Часто читая в Нижнем, я мало-помалу перезнакомился со всеми более или менее интересными людьми среди своих слушателей. Как всюду, так и в Нижнем, русская интеллигенция жила тесными идеологическими кланами. Отношение между кланами носило своеобразно-мистический характер нераздельности, но и
неслиянности. Основною формою этого общения был нескончаемый идейный спор. Большой веры в возможность переубедить друг друга ни у кого не замечалось, тем не менее никому не приходила в голову мысль о прекращении бесцельных словопрений. Вспоминая («Мои университеты») о П. Н. Скворцове, гордившемся тем, что он не читал никаких книг, кроме «Капитала» Маркса, Горький не в шутку, а вполне серьезно называет Скворцова одним из лучших знатоков марксизма, не понимая того, что ученый, не читавший ничего, кроме Маркса, не может быть хорошим знатоком марксизма, а в лучшем случае лишь узким марксистским начетчиком. Не зная ничего о Скворцове, я не могу сказать, мог ли этот глава марксистского кружка, в котором в 89-90?х годах вращался Алексей Максимович, еще жить в Нижнем во время моих наездов туда. Дух его был во всяком случае жив. Помню, что меня не раз возили на какие-то чаи, где уже исчезнувшие из моей памяти люди, гордые тем, что они никогда не читали романтиков, мистиков, церковников и других «обскурантов» с сектантской страстностью и начетнической эрудицией хором доказывали мне вредность моих эклектически-беспринципных лекций. Представительницей марксизма в легальной нижегородской прессе была женщина-врач Бродская, иронически называвшая меня в своих рецензиях «сладкоголосою сиреною» и всячески старавшаяся скомпрометировать мое «левизною приправленное, реакционно – славянофильское миросозерцание» в глазах передового нижегородского общества.

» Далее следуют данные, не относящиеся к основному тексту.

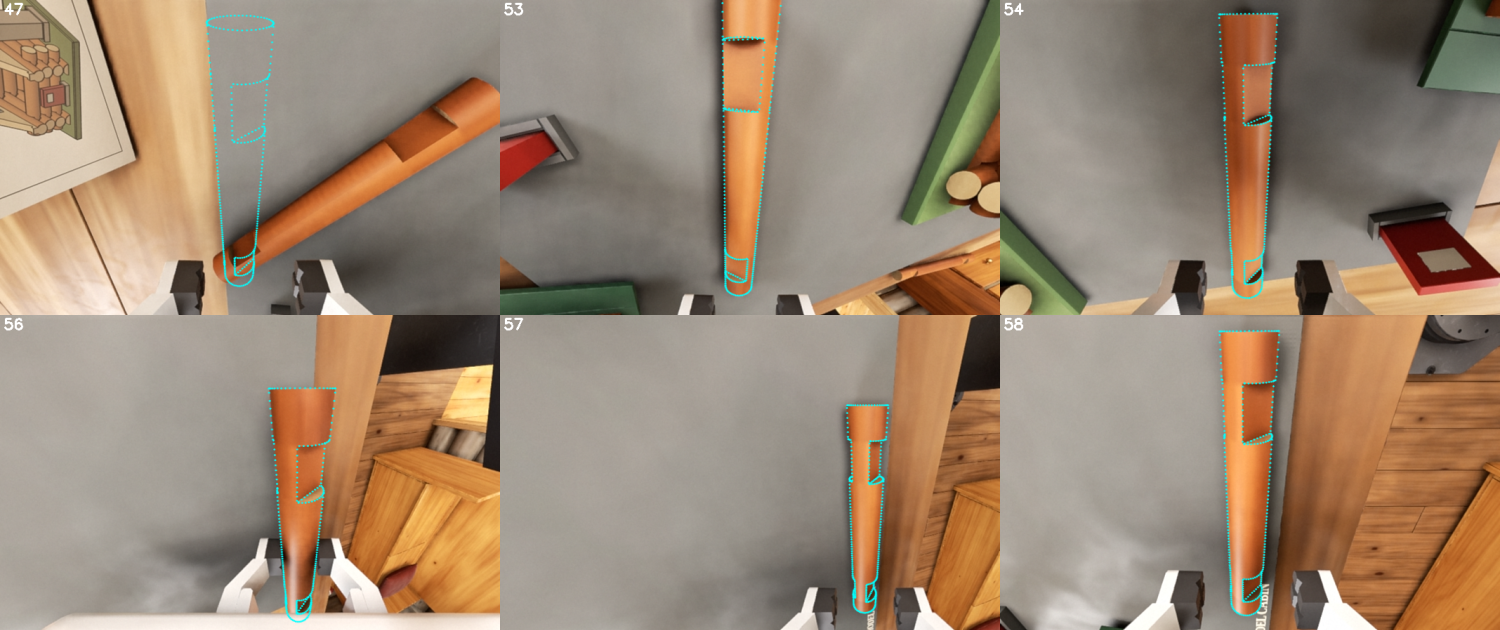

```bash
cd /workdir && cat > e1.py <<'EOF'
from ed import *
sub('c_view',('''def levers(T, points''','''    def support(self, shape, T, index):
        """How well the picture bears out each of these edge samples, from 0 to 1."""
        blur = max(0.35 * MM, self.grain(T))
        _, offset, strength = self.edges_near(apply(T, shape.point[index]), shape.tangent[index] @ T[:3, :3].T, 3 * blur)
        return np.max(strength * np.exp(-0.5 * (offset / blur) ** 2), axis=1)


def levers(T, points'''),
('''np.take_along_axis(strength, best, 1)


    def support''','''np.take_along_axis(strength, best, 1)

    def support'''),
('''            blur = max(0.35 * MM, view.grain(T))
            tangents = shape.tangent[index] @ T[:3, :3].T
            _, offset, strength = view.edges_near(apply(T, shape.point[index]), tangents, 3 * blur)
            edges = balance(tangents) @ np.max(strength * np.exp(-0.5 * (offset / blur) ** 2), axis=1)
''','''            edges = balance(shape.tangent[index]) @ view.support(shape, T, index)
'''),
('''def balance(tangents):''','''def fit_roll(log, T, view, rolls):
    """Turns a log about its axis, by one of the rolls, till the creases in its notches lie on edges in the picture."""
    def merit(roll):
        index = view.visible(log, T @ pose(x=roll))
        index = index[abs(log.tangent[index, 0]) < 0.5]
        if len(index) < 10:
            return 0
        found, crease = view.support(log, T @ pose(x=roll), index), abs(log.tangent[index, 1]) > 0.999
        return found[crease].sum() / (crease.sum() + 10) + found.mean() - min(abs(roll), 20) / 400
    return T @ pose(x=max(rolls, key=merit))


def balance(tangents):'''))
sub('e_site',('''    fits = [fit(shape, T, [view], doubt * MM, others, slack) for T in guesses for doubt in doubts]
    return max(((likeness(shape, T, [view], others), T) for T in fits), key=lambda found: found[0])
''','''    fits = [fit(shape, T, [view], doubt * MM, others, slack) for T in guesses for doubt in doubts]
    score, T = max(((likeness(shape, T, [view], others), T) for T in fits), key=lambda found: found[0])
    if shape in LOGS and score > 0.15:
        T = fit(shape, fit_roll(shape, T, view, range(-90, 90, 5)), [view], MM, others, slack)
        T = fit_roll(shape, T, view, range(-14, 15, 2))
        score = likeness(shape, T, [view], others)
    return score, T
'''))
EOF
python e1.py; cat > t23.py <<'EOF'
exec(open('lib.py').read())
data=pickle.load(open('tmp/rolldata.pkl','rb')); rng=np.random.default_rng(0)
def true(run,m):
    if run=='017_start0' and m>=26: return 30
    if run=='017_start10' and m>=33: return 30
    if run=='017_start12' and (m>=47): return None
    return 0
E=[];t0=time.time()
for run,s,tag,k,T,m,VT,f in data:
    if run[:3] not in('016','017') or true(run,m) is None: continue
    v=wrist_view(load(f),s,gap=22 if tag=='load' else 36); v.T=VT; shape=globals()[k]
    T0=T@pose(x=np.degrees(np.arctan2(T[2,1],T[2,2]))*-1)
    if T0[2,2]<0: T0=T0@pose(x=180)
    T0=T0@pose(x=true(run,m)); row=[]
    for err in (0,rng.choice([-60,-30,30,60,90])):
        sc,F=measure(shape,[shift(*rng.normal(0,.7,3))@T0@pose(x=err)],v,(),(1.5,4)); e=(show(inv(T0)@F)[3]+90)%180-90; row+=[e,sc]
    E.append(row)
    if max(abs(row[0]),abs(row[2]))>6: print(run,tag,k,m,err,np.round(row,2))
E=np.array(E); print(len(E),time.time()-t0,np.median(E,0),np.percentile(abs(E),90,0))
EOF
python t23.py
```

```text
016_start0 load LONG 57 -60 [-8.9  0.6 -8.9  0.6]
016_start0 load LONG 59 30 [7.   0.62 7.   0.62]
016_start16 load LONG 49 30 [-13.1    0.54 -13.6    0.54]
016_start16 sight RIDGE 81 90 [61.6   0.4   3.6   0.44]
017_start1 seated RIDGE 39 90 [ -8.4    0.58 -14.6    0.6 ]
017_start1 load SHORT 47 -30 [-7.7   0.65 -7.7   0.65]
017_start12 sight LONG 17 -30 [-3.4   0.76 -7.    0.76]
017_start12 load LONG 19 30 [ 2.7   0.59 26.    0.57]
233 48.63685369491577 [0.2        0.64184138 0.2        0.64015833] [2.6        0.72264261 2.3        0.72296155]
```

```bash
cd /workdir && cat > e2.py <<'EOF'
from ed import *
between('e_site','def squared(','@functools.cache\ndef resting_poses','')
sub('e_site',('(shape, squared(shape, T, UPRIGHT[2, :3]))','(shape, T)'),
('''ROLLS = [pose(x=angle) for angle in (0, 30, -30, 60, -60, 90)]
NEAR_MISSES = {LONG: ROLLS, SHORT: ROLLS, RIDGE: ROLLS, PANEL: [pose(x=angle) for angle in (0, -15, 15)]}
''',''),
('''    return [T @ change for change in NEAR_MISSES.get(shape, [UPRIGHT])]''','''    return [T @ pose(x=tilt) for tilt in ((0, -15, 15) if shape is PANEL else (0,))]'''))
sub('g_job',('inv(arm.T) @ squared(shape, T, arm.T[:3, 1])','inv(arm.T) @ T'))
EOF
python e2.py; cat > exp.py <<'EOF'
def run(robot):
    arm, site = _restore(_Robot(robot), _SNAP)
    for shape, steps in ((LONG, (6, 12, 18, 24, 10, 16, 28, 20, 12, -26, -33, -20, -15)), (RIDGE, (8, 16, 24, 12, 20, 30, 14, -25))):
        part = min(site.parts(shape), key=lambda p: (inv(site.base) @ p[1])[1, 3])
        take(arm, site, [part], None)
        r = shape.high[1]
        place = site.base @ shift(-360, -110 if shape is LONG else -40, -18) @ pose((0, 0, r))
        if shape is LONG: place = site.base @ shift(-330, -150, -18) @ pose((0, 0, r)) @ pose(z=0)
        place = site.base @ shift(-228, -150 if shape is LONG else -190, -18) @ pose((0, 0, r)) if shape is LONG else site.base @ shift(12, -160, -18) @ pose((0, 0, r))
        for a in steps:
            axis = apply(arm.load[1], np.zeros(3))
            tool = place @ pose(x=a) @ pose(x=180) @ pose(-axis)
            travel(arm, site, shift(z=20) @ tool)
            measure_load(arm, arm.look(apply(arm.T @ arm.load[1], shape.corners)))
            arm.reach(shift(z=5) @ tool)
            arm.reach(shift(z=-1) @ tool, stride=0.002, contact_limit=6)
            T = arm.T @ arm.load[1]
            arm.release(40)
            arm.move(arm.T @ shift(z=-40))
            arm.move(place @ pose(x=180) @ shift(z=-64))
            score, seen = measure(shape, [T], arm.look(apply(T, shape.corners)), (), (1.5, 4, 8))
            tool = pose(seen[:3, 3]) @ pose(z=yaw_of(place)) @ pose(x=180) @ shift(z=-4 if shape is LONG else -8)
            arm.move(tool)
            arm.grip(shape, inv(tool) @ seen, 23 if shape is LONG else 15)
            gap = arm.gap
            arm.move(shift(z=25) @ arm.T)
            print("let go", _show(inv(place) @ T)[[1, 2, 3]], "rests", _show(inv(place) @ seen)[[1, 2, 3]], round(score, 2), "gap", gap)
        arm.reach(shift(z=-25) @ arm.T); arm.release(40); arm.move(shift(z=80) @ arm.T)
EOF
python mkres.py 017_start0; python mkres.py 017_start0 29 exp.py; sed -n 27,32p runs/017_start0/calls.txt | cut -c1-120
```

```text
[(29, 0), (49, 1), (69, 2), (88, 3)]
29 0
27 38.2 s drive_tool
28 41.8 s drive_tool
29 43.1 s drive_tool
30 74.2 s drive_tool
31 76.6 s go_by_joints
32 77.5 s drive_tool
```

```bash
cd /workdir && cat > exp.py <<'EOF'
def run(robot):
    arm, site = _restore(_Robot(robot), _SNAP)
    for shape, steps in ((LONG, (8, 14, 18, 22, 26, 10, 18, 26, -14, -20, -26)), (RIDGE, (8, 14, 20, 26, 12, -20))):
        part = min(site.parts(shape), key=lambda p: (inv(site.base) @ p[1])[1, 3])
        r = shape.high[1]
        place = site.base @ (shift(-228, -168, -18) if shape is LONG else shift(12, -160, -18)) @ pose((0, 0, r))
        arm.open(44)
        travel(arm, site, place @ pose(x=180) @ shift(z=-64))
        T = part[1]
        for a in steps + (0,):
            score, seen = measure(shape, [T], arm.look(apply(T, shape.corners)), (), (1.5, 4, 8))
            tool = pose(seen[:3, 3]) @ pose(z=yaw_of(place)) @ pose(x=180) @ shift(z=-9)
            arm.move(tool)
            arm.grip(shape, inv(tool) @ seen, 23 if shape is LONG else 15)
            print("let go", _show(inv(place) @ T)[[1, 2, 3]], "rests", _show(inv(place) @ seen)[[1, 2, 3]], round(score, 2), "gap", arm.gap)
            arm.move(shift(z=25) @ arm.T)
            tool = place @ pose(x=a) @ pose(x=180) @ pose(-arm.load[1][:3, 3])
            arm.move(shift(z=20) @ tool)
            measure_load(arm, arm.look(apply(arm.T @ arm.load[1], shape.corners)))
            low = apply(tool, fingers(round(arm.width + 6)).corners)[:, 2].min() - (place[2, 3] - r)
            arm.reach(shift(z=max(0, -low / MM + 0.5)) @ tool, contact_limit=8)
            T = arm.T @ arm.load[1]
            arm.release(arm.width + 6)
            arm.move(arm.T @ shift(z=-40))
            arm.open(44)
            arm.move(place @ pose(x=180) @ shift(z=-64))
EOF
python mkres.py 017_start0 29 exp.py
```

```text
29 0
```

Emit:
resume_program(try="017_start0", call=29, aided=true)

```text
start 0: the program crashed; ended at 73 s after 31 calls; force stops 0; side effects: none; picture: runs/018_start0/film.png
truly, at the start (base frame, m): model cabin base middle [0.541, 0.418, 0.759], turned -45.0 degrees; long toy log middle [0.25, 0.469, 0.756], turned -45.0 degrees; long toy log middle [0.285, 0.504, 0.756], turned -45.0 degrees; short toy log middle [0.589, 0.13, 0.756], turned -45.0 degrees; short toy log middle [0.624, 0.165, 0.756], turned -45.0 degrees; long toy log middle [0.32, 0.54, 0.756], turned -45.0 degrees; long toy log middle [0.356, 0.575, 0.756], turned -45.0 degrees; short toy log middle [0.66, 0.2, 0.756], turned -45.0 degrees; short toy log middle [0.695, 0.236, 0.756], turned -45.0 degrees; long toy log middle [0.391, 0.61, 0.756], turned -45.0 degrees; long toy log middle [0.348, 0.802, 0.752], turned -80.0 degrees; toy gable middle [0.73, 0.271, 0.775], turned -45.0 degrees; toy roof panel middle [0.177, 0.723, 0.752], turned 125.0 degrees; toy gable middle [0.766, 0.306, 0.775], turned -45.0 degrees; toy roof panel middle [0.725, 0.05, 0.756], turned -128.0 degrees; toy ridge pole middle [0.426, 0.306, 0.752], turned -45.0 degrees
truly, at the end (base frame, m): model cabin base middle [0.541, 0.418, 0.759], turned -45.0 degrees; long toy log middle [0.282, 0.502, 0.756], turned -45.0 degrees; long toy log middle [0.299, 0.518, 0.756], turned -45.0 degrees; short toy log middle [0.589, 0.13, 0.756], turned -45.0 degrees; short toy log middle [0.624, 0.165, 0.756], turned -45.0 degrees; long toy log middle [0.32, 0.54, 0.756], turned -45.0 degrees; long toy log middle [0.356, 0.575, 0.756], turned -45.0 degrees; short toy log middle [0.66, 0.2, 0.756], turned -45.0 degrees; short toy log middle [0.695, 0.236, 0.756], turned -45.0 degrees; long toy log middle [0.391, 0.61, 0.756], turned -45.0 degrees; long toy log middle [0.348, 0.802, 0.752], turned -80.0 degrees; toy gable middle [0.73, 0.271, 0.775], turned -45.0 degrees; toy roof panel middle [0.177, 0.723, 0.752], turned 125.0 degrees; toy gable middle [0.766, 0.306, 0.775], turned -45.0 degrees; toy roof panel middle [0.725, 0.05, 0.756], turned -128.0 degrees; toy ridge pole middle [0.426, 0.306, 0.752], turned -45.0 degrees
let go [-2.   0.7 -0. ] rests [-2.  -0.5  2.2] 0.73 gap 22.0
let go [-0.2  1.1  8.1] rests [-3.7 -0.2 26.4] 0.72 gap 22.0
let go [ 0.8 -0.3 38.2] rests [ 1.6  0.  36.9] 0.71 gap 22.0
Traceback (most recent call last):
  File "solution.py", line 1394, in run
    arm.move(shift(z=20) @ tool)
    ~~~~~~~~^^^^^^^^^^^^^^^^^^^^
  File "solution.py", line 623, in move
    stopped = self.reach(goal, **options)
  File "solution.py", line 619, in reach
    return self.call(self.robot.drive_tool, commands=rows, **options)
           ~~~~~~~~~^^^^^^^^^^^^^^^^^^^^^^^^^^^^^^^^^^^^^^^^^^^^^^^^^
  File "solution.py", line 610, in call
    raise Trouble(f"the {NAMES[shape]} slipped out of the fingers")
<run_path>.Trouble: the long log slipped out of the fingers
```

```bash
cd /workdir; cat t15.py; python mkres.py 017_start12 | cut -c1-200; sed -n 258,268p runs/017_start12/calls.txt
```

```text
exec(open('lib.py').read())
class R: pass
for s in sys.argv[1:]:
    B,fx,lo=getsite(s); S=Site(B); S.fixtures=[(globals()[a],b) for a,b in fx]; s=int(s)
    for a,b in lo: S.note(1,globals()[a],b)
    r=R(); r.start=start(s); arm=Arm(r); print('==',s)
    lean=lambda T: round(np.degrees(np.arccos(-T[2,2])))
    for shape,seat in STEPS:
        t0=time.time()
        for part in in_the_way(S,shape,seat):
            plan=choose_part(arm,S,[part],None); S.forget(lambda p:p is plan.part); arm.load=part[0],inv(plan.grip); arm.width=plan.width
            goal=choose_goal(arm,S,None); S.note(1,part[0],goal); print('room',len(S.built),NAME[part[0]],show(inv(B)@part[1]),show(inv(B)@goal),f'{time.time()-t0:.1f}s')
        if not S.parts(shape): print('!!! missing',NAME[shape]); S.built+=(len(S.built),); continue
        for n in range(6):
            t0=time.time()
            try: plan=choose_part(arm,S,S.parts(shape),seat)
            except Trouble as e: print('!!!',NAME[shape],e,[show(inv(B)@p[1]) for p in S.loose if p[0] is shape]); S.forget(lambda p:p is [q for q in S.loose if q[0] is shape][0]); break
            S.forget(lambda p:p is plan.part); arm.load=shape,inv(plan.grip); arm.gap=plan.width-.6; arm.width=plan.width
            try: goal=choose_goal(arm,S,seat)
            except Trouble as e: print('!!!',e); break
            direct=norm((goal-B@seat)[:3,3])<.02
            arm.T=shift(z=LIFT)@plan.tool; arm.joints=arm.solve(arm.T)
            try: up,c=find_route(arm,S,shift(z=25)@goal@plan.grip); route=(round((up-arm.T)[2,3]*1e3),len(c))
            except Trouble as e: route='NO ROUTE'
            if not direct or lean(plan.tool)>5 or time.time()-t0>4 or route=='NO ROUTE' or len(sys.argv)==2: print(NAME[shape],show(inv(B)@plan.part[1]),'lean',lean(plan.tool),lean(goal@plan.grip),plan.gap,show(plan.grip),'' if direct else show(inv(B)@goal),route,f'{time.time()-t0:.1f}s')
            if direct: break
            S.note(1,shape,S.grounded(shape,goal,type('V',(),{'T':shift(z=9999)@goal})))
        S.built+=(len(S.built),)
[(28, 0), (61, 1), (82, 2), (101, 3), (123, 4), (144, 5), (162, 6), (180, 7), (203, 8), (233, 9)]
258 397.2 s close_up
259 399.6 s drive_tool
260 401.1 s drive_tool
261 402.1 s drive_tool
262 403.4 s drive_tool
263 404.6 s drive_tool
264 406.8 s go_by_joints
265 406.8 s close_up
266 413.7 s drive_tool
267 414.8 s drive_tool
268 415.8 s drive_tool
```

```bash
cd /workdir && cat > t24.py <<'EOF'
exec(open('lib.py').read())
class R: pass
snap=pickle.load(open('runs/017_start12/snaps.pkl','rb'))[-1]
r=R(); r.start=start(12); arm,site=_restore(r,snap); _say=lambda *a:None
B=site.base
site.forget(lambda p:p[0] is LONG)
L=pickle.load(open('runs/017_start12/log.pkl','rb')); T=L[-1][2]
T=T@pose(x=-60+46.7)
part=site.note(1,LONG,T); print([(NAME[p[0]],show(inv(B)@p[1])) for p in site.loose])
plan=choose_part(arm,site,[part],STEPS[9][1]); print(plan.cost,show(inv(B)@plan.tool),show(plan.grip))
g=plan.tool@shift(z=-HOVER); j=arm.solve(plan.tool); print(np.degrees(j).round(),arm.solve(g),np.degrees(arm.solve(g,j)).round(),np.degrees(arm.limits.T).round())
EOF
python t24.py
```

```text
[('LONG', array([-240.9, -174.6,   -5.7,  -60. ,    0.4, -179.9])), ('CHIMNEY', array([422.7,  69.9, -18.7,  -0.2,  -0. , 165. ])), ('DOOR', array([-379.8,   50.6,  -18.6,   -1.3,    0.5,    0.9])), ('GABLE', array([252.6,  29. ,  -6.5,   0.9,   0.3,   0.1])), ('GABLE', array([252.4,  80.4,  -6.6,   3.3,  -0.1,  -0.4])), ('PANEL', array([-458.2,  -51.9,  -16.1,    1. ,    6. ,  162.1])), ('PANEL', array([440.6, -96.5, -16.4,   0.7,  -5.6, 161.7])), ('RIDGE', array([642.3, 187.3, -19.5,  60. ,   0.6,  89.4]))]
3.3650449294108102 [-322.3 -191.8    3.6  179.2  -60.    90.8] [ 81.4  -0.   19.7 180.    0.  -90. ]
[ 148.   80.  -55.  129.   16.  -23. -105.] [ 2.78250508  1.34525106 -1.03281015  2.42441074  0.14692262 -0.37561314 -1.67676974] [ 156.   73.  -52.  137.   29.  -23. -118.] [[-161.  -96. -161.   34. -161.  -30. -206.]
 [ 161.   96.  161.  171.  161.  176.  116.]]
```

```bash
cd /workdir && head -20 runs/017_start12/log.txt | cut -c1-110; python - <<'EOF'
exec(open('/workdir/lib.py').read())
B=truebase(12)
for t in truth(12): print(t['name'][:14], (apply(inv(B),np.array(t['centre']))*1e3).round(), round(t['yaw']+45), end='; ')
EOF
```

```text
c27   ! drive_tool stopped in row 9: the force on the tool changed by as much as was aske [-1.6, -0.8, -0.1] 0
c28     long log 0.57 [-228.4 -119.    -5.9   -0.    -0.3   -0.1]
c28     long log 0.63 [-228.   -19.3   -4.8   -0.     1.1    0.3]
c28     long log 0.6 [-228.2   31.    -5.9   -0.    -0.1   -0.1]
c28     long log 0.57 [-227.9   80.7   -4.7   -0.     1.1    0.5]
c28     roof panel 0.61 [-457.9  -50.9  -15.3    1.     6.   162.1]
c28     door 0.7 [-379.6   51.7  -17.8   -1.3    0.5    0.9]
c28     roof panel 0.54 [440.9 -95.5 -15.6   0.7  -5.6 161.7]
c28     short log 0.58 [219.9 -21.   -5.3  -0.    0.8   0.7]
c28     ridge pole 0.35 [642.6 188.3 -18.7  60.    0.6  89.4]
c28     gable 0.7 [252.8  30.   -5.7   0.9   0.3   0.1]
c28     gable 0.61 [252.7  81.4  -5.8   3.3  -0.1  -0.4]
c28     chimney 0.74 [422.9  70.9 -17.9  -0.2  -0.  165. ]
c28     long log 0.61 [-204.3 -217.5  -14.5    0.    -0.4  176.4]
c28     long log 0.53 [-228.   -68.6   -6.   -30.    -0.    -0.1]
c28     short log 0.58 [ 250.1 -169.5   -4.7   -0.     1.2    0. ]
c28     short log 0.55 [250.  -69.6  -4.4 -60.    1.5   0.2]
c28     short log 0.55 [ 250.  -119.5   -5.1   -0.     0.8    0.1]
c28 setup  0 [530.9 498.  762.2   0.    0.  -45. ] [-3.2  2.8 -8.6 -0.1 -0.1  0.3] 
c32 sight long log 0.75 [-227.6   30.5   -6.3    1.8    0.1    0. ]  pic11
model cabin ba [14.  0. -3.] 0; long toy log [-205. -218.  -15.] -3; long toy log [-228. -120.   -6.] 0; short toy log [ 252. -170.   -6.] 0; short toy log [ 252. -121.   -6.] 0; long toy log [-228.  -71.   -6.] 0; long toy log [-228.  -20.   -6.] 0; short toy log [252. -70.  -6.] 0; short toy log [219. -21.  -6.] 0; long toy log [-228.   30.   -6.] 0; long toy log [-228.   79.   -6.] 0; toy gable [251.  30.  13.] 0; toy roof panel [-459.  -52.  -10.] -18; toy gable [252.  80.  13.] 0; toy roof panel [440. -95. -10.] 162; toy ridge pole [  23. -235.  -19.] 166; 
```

Совсем иначе отнеслись ко мне в народнических кругах, где еще жили воспоминаниями об эпохе Короленко и недолюбливали Горького. С особою благодарностью и даже нежностью вспоминаю Настасью Петровну Ульянову, у которой был дважды в гостях: бедно обставленная комната, чайный стол со скромною закуской, за столом хозяйка, уже седеющая
женщина с очень умным и очень русским лицом толстовского склада и еще несколько тихих, симпатичных гостей. От всей дружной «идейной» семьи веяло теплотой и грустью: один из сыновей Ульяновой только что ушел в ссылку. Не думаю, чтобы Настасья Петровна разделяла все те религиозно-философские взгляды, которые я тогда проповедывал. Не думаю также, чтобы ее очень интересовал мой курс об основных проблемах эстетики Возрождения, концепцию которого я вывез из своей поездки в Италию. И все же Настасья Петровна меня не только как-то оценила, но даже и полюбила. До сих пор у меня хранятся подаренные ею «Исторические письма» Лаврова, с трогательною подписью: «Да хранит Господь Бог вашу светлую голову от тины житейской». Как у всякого писателя, на моих книжных полках стоит много книг с автографами, но ни одна из них меня почему-то так не радует, как потрепанная серенькая книжечка с этими умилительно старомодными словами, начертанными четким, мелким почерком.